SALIBURY — Wor-Wic Community College is in the process of launching and expanding several Adult Education programs aimed at giving individuals who did not graduate from high school a second shot at a diploma.
The college is an official Pearson GED Testing Center and supports a large network of Adult Ed courses across the lower Eastern Shore.
“Adult Education is a program that has both federal and state funds allocated to it. And it really serves students with two goals,” Ruth Baker, Dean of Continuing Education and Workforce Development, told the Wicomico County Council Tuesday.
Wor-Wic’s administration visited the council to give an extended briefing on how Adult Ed programs are changing in the area. Baker explained that the two common goals for participants in the programs are: earning a high school diploma as an adult or taking English as a Second Language (ESL) courses for non-native speakers.
The college looks to accommodate everyone interested in continuing their education later in life. While Wor-Wic has done GED programs in the past, where they are today is a huge leap forward from where they were only a few years ago, according to the school.
“It’s a very different program that we have now. There are really three big things that have changed,” Baker told the council.

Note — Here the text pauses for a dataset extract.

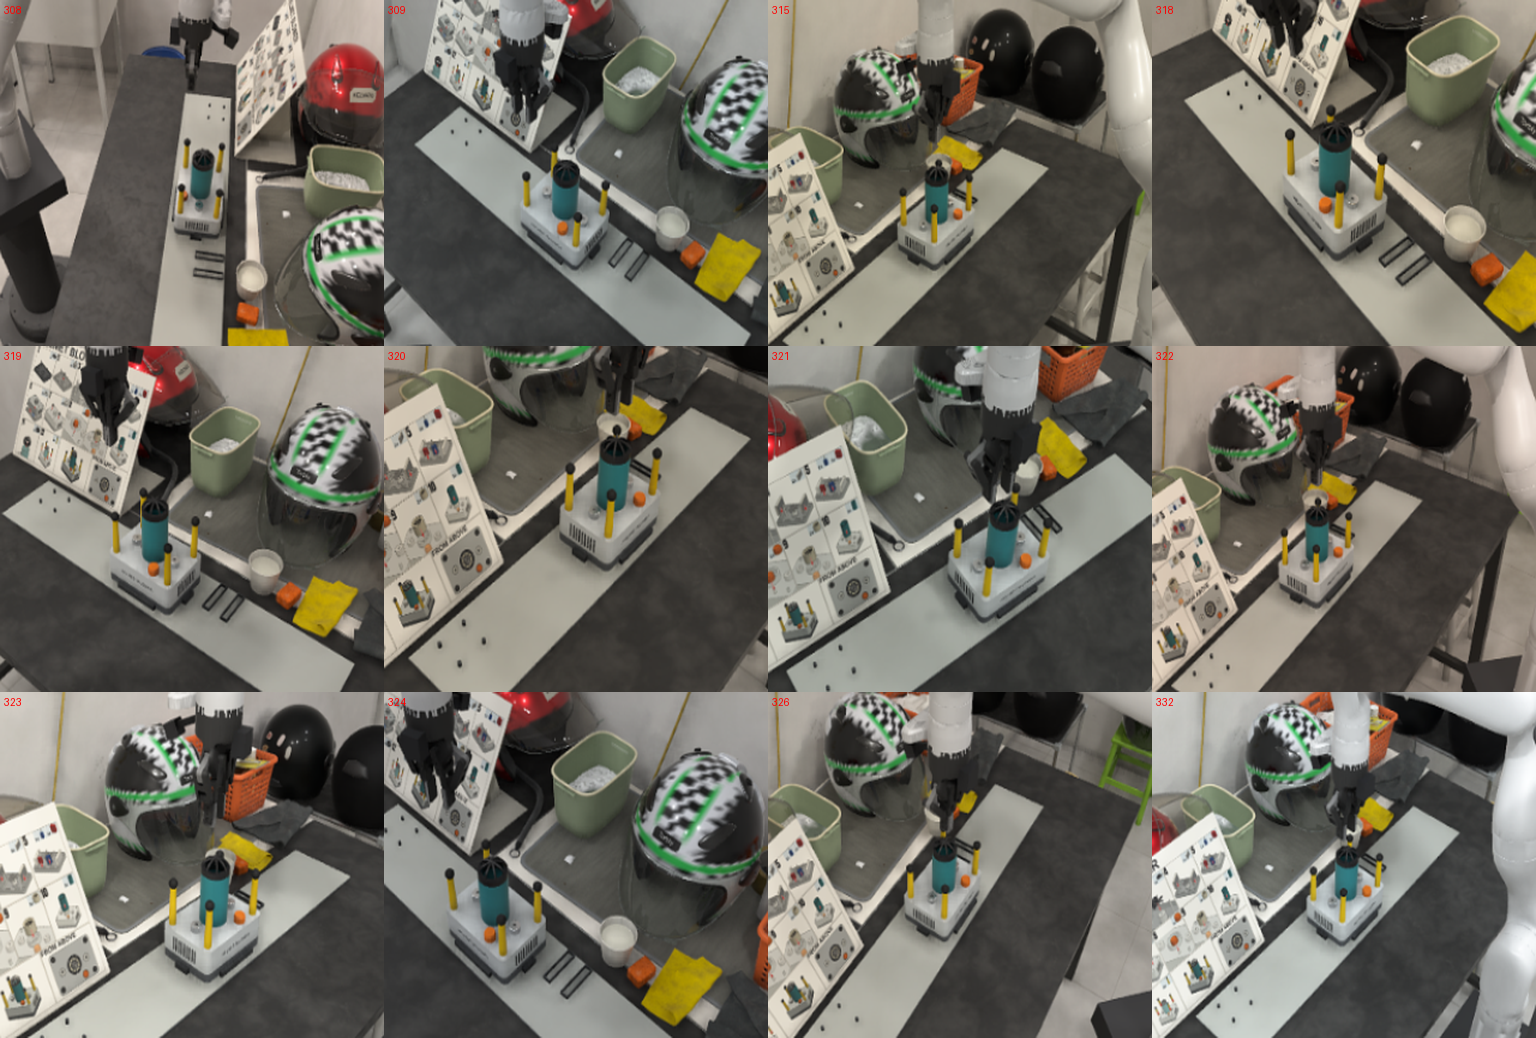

Those three changes have to do with availability, size and how the actual GED test is taken. There are many different tracks to earning a GED. There are the traditional classes and test but there are also new alternative programs like Family Literacy and portfolio building. With the latter, Baker explained that a GED can be earned through a collective portfolio presentation.
“It’s a good opportunity maybe for folks who are older, have a little more life experience or maybe just aren’t very good at taking tests. It’s another way to get that diploma,” she said.
Baker added that it really is a diploma being earned. In Maryland, there’s no practical difference between a standard high school diploma and what is earned through GED programs.
It’s not called a GED, it’s called a high school diploma for anyone who goes through the program successfully,” said Baker.
Along with all of the new routes to earning a diploma, Baker noted that availability of programs and courses has spread out across the area so that Adult Education should be easy for anyone in Worcester or Wicomico to access.
People seem to be noticing since the number of Adult Ed students has spiked from about 400 a few years ago to roughly 750.
The final change, along with availability and popularity, is the GED test. For those who wish to take the exam it is now entirely online. Cutting out the old school pen and paper has caused Wor-Wic some “growing pains,” Baker admitted, but the college is fast to adapt and use technology for education. The administration is even looking at using satellite testing options for the Wicomico Detention Center to better give inmates that second shot at a diploma.
One of the most important aspects with Adult Education is that it’s a beginning, not an end. Dr. Ray Hoy, president of Wor-Wic, told the council that once students have earned their diploma the school does its best to help them continue their education.
“These people have made a commitment to bettering their lives by earning their high school diploma through the GED or external diploma program or any of those mechanisms. And what we want to make sure is that they don’t just stop with that,” said Hoy.